HHJ Hacon found that because bioavailability and reduced food effect were not set out in the claims of the patents, Novartis could not import these features into in the claims or the inventive concept even if the skilled team reading the patent description would regard them as the most significant technical insight. The reason for this was that the inventive concept of a claim cannot encompass matter which forms no part of the invention as a whole[3].

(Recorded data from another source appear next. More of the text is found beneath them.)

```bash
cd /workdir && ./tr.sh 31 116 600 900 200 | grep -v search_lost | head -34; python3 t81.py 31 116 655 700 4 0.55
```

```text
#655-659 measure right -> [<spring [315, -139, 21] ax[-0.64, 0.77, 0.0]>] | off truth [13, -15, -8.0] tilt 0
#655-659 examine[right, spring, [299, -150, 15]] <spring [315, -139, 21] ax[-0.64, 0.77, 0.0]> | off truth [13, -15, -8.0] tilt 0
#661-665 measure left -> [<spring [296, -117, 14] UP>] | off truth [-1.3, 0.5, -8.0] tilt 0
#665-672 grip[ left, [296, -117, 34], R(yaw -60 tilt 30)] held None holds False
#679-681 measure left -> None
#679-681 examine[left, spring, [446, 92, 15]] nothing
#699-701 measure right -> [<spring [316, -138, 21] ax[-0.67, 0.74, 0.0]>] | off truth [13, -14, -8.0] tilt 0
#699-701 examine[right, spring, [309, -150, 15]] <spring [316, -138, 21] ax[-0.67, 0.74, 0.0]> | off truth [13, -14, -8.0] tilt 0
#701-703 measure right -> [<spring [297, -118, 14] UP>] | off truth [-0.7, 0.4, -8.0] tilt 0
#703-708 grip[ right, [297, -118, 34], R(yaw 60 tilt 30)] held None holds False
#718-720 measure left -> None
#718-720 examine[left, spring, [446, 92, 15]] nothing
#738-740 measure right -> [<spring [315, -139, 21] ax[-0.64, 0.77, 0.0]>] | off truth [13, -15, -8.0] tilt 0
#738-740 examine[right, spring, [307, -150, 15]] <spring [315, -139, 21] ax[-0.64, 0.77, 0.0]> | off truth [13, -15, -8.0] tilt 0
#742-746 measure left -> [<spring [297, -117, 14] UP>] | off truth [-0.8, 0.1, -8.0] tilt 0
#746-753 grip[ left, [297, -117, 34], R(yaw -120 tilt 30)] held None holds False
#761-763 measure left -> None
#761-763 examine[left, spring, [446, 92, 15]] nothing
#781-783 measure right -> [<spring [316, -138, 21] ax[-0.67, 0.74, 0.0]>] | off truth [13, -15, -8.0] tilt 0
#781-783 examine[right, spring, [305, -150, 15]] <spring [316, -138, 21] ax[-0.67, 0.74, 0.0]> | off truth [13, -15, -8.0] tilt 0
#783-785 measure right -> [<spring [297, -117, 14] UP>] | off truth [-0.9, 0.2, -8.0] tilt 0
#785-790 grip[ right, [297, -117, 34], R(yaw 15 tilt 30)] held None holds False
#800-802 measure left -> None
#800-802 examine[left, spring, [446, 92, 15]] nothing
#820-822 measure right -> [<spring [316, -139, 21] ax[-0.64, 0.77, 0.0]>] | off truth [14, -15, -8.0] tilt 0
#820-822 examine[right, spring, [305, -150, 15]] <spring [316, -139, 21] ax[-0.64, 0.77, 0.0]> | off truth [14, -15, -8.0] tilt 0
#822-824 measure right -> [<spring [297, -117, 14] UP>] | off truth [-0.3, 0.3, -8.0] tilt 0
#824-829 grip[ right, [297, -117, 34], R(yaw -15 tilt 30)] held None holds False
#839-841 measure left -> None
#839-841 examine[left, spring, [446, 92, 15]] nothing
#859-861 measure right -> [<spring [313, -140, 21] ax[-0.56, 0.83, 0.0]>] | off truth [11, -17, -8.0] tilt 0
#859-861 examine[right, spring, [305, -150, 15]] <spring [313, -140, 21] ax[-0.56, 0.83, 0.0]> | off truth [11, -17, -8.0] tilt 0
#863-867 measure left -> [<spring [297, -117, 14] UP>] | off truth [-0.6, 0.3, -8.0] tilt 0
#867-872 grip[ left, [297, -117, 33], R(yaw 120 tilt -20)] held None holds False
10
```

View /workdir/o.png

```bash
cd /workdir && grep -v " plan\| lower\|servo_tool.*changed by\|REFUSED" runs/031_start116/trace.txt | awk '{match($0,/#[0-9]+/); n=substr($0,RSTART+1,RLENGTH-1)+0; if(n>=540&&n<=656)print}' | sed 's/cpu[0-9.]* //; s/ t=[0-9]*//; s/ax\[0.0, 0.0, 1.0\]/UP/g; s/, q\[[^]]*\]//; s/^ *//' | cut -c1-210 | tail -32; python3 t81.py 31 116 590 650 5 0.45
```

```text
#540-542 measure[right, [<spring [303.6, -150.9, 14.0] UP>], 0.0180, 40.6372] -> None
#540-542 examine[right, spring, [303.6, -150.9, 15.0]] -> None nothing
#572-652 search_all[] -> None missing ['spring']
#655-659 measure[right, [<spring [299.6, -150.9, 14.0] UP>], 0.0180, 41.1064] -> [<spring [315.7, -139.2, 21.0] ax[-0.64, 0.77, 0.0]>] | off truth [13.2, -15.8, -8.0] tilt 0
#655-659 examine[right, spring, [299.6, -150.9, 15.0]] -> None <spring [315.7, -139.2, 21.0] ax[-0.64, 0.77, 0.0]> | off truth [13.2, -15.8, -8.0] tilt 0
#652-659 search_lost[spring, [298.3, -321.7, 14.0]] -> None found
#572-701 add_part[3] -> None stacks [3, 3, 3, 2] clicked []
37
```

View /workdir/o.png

The judge further found that the relevant question was whether it was obvious at the priority date to make a swallowable tablet as claimed and "nothing more than that"[4]. Matter not within the claim is irrelevant to the assessment of the third and fourth Pozzoli steps. If a product is obvious over a piece of prior art, the validity of a claim to that product cannot be salvaged by pointing to an unexpected "bonus effect" experienced when the product is used, even if it is the "clever bit" as Novartis argued[5]. HHJ Hacon devised his own inventive concept as,

"a swallowable film-coated tablet containing deferasirox in an amount between 45% and 60% of total weight and (subject to variation in conformity with the skilled person's common general knowledge) containing (i) microcrystalline cellulose, (ii) crospovidone, (iii) povidone, (iv) poloxamer 188, (v) colloidal silicon dioxide and (vi) magnesium stearate, and containing no SLS or lactose."[6]

No infringement by Teva

Teva's application for a declaration of non-infringement turned solely on the percentage content of deferasirox in Teva DFX, as outlined in its inventive concept. Novartis's construction of "total weight" which included the tablet coating was favoured by the judge. However, as the amount of deferasirox in Teva DFX was, at its lowest, above the claimed range of 45-60%[7], Teva was outside of the patented claims on normal construction.

On the basis of the judge's inventive concept, and having considered the Actavis questions[8], the variant could not be substantially the same as the inventive concept unless it strictly complied, and thus there was no finding of equivalence.

[1]Hospira UK Ltd v Genentech Inc [2014] EWHC 3857 (Pat), [127].

[2] [180].

[3] s.125(1) of the Patents Act 1977; Conor Medsystems Inc v Angiotech Pharmaceuticals Inc [2008] UKHL 49, [17]; Actavis UK Ltd v Eli Lilly & Co. [2017] UKSC 48, [65].

[4] [78].

[5]Regen Lab SA v Estar Medical Ltd [2019] EWHC 63 (Pat), [222].

[6] [217].

[7] The exact figures of deferasirox in Teva DFX were treated as confidential.

[8]Actavis UK Ltd v Eli Lilly & Co [2017] UKSC 48.